Factionalism even within the political parties is the cause of the disorder and
weakness within the nation. This can create serious security problems. Leaders
in a nation contending with serious problems should not be tearing themselves
on the pages of the newspapers. The society at large will suffer.
The North has always been known for its
monolithic nature. But of recent, the Middle Belt is agitating for a sewperate
political identity. Don’t you see the agitation as portending danger to
the famed unity of the North?
General
Yakubu Gowon in 1967 with the creation of states carried out what for me was a
vindication of my writing for a revolutionary departure from the past. When you
start campaigning for the Middle Belt, you are really campaigning for yourself.
It is only a few people who are pursuing a personal interest that are talking
of the Middle Belt.
If
people start talking in terms of divisions in Nigeria or ethnic groups, it is
unfortunate. The revolution in 1967 destroyed to all intends and purposes the
quarrel between majority and minority groups. It was when we found out that the
quarrel between majority and minority groups was very pronounced that
Benue/Plateau State had to be divided into Benue and Plateau states and
subsequently Plateau State had to be divided. There are still agitations going
on for another state to be created out of the present Benue State. Kogi State
was carved out of Kwara because of similar agitations. So, if you do a survey
of Nigerian politics over the past twenty-five years, you will neither be
sensible nor rational and you won’t be treated with respect and
seriousness if you still play the ethnic card.
It
is obviously clear that the issues at stake have nothing to do with trampling
on the rights of anybody or universal suffrage. I am amazed and sometimes
saddened by the fact that the people in Kogi State and Mayo Bawa in Adamawa
State, people in Taraba, people in the west end of Lagos State around Badagry
and people around Ogoja, Cross River State all have problems.
Each
of these problems is unique. The ordinary Fulani/Hausa cannot have the same
problem with the Tiv peasant. Each area has its own unique problem.
That
is why discerning Nigerians don’t take it serious when people talk about
the Middle Belt issue because those who orchestrate it have nothing to offer.

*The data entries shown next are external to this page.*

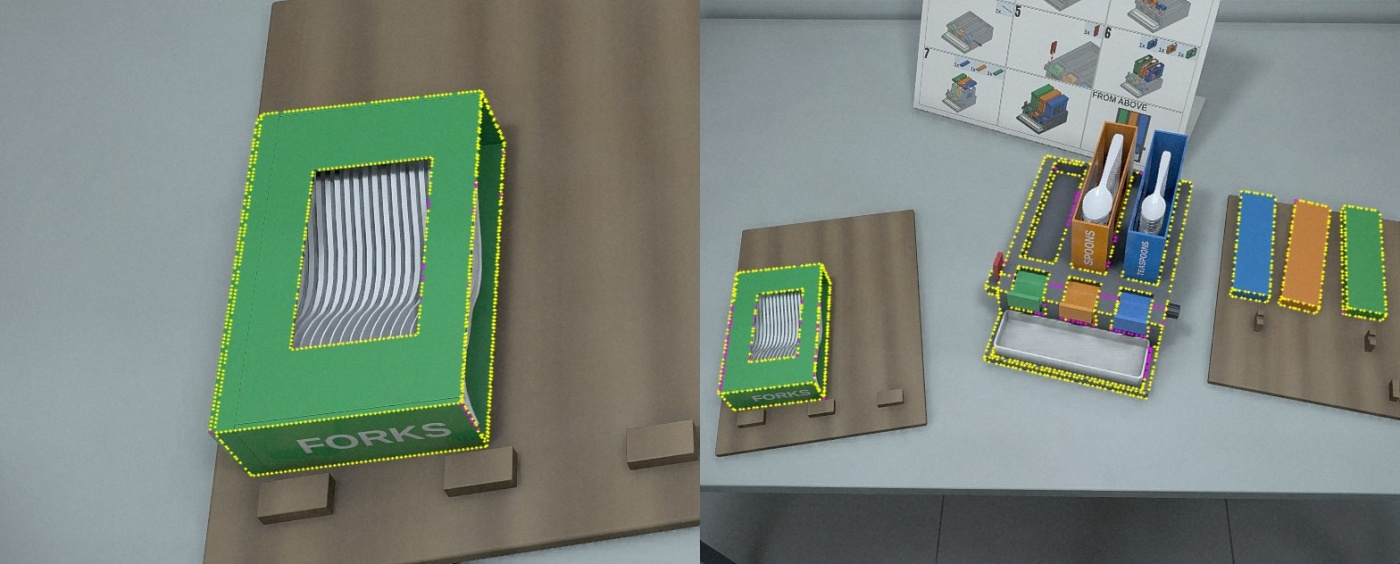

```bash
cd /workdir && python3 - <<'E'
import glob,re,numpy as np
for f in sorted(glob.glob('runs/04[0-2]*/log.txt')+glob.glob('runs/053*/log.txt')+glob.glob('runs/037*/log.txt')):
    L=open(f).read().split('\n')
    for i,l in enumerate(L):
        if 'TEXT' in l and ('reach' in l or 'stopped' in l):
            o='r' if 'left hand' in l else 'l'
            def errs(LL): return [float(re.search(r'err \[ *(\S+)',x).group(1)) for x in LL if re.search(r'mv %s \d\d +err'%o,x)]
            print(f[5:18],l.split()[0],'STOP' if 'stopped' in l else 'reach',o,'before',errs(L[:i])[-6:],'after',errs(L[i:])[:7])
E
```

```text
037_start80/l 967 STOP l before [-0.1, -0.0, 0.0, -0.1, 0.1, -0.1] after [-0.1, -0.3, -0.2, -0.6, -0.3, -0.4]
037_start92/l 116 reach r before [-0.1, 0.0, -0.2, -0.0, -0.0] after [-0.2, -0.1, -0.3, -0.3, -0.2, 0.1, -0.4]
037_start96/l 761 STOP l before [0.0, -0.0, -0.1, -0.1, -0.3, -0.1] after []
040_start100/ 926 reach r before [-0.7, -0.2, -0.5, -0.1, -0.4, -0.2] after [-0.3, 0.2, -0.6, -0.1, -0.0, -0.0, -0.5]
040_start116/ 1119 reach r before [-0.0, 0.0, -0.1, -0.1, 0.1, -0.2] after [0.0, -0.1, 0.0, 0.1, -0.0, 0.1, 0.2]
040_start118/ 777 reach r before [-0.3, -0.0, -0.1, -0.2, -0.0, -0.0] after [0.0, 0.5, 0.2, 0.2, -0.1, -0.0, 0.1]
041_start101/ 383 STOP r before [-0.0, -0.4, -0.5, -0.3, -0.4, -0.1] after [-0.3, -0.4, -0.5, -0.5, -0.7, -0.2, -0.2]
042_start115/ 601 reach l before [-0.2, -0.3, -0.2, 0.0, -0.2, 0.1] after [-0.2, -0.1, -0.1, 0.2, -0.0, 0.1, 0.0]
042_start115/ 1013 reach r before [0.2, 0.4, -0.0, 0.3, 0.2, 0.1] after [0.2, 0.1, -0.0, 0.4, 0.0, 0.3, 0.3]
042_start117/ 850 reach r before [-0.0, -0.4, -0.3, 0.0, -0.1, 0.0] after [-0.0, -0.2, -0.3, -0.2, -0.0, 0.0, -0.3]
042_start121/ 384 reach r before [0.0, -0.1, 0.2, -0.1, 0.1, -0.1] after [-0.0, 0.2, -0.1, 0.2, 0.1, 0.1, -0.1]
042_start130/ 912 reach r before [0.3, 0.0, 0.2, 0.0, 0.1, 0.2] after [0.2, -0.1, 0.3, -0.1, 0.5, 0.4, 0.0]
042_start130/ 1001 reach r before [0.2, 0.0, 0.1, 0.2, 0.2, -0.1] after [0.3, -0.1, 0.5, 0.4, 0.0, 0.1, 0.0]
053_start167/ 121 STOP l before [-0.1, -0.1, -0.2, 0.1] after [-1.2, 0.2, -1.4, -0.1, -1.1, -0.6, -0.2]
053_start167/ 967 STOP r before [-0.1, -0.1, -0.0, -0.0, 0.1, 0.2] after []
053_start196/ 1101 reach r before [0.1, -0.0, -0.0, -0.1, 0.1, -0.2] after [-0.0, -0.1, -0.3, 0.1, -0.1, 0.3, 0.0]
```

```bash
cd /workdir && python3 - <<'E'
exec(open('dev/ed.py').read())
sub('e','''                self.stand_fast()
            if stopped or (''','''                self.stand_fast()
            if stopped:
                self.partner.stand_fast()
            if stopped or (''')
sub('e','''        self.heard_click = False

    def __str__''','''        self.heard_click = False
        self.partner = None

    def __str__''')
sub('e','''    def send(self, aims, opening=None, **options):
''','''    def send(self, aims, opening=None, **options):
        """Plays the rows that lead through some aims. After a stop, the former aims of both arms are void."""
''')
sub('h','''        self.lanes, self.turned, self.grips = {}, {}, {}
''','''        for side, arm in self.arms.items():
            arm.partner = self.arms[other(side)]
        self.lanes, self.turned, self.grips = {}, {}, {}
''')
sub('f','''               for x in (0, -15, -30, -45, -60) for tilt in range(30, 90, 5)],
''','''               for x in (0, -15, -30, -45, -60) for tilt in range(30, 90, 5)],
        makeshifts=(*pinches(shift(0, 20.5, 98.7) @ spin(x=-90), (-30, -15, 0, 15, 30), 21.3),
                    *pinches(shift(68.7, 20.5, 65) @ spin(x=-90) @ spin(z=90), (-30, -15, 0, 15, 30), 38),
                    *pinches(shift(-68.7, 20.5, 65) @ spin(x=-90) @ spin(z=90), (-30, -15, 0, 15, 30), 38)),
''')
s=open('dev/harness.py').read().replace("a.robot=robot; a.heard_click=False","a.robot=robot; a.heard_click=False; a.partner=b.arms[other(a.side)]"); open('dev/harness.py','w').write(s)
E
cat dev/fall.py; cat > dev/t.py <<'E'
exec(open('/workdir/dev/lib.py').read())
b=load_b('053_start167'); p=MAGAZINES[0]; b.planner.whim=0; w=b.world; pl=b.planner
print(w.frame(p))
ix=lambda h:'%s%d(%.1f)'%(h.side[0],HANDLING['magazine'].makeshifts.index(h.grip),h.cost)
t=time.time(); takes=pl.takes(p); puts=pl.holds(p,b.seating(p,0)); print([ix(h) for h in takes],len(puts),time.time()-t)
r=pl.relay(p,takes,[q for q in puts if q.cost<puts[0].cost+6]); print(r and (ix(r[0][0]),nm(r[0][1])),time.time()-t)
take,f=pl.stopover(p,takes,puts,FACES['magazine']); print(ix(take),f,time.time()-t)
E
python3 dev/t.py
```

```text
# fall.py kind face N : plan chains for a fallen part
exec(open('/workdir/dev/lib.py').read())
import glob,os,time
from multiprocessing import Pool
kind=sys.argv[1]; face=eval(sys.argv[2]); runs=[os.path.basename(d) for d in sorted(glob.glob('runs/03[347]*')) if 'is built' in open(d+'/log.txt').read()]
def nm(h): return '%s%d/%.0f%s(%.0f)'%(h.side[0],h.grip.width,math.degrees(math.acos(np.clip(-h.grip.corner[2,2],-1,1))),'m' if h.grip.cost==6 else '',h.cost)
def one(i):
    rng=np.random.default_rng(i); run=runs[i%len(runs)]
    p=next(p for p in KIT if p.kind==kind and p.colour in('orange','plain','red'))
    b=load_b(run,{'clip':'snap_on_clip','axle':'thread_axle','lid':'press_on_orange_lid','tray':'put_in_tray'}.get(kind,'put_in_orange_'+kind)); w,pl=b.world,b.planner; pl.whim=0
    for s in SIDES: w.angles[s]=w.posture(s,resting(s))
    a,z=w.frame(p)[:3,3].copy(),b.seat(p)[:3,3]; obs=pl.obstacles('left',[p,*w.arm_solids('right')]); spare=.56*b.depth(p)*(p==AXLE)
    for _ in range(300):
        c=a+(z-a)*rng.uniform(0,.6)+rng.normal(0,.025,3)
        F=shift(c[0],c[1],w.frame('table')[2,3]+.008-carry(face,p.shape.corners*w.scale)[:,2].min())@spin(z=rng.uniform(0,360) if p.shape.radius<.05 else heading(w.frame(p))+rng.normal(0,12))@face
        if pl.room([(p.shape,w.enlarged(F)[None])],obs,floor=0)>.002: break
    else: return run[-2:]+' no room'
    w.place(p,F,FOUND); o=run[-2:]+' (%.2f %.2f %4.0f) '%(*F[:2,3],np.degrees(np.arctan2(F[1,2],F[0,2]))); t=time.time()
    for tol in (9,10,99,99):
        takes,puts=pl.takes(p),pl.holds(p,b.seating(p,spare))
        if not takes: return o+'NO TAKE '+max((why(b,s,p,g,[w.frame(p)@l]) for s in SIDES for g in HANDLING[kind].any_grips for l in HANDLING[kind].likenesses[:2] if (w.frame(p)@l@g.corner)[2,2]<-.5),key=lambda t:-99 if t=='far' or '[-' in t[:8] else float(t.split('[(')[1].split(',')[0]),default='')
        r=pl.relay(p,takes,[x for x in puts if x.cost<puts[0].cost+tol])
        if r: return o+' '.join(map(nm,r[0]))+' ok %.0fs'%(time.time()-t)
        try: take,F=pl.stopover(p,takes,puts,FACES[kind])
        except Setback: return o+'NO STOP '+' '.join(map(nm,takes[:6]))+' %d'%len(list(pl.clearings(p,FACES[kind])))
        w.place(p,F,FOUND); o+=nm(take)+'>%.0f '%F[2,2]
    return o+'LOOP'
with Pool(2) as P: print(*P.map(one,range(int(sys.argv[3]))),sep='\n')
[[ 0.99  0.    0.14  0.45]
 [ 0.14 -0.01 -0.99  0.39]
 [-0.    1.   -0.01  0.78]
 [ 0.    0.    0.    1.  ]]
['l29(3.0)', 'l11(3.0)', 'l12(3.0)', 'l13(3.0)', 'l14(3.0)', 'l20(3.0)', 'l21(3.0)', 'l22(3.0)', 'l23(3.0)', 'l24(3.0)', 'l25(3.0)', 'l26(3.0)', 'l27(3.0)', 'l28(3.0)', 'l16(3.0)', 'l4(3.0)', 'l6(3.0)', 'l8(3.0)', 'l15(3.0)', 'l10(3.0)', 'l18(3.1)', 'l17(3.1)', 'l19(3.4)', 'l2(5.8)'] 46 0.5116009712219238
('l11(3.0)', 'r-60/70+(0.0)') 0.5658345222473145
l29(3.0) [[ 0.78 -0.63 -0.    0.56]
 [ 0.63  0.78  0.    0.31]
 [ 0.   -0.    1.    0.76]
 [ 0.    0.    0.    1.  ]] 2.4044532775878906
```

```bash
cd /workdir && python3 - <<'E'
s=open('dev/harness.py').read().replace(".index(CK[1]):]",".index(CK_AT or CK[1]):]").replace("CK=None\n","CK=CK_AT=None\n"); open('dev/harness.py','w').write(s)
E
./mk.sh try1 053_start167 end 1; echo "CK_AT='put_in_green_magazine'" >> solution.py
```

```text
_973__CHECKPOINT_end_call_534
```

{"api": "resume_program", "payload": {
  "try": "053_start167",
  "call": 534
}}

This is why they are flying a Middle Belt kite. But they should fly the kite of
Nigeria and the kite of Plateau State. I don’t regard the struggle for
one North as a helpful idea any longer because we should struggle for one
Nigeria first and put it inside our pocket and you know that you have a country
first before you start looking at the factions.
If
it is established that you have a country, the critical issue is that of the
individual citizens and their rights as citizens.
Nobody
in this country, including the President, has shown me so far or done anything
to suggest that the various ethnicity struggles are for real. They are sheer
opportunism.
While reviewing a book in Zamfara
recently, you were quoted as saying that the Governor, Alhaji Sani Ahmed Yerima, possessed the same
qualities, which the late Sardauna of Sokoto, Sir Ahmadu Bello, possessed.
What qualities have you seen in the governor?
First,
I did not say that another Sardauna has come. I reviewed a book entitled “Sardauna
Has Returned”. I didn’t even review it; I was a guest speaker at
the launching of the book.
The
author is a young boy of about 25 years. As far as he is concerned, he has
found certain similarities in the posture and the record of late Sir Ahmadu
Bello in the posture and the record of Sani Ahmed Yerima.
If
you are a scholar and not a political campaigner, then you treat what you have
seen with objectivity.
The
return of Sharia is the first move towards the emancipation from colonial
influence and neo-colonial control of the people of the North. Yerima has every
right to the distinction people have given him. I try to be objective in things
that I do and I said as far as I am concerned, it is even fair to say it is the
return of Sultan Bello, it is the return of
Shehu
Usman Danfodio and it is the return to the centre stage the central principle
of Islamic life, which guides people to good deeds and warns them against evil
and bad deeds.
I
have found nothing wrong about the statement. I was not there to campaign for
ANPP. I was only there to talk about a book written about an individual who I
know and who I respect and admire. Ahmed Yerima is a remarkable young man; he
has commitment and has that courage to pursue issues, which are of great
importance to the contemporary world.
I
want to also tell you that the so-called criticisms people levelled against me
are baseless. All I know is that anyone who does not like Yerima probably is a
member of the PDP. The person who went to the BBC to say why should Dr. Tahir
liken Yerima to Ahmadu Bello was probably on a vendetta mission.
I
want to say that Sir Ahmadu Bello was born of a woman like you and I. Sir
Ahmadu Bello’s brain was made the same way. His faculty was just like any
other given to people by Allah. He made use of them in satisfactorily and by so
doing distinguished himself. Millions of people in Nigeria will also acquire
distinction before this earth disappears.
Why
should Nigerians be locked in the cocoon of only Awo, Zik, Okpara, Balewa and
so on? There are credible people on the scene. The governor of Bauchi State is
doing something, which is remarkable. Aliero in Kebbi and Bafarawa in Sokoto
are fantastic governors. For Bafarawa, this man does not have formal education
to talk about. But see what he is doing. See the governors of Yobe and Taraba,
they have claims to some distinction for doing something right and for doing it
correctly. So why should we be locked up in the cocoon of Ahmadu Bello for
God’s sake. Why? Why should we be locked in the ghost of Awo, Zik, and
other people? They are our founding fathers, yes! They deserve the distinction
we give them but to say that no one else shall ever be like them is a
sacrilege. It is a primitive emotional view.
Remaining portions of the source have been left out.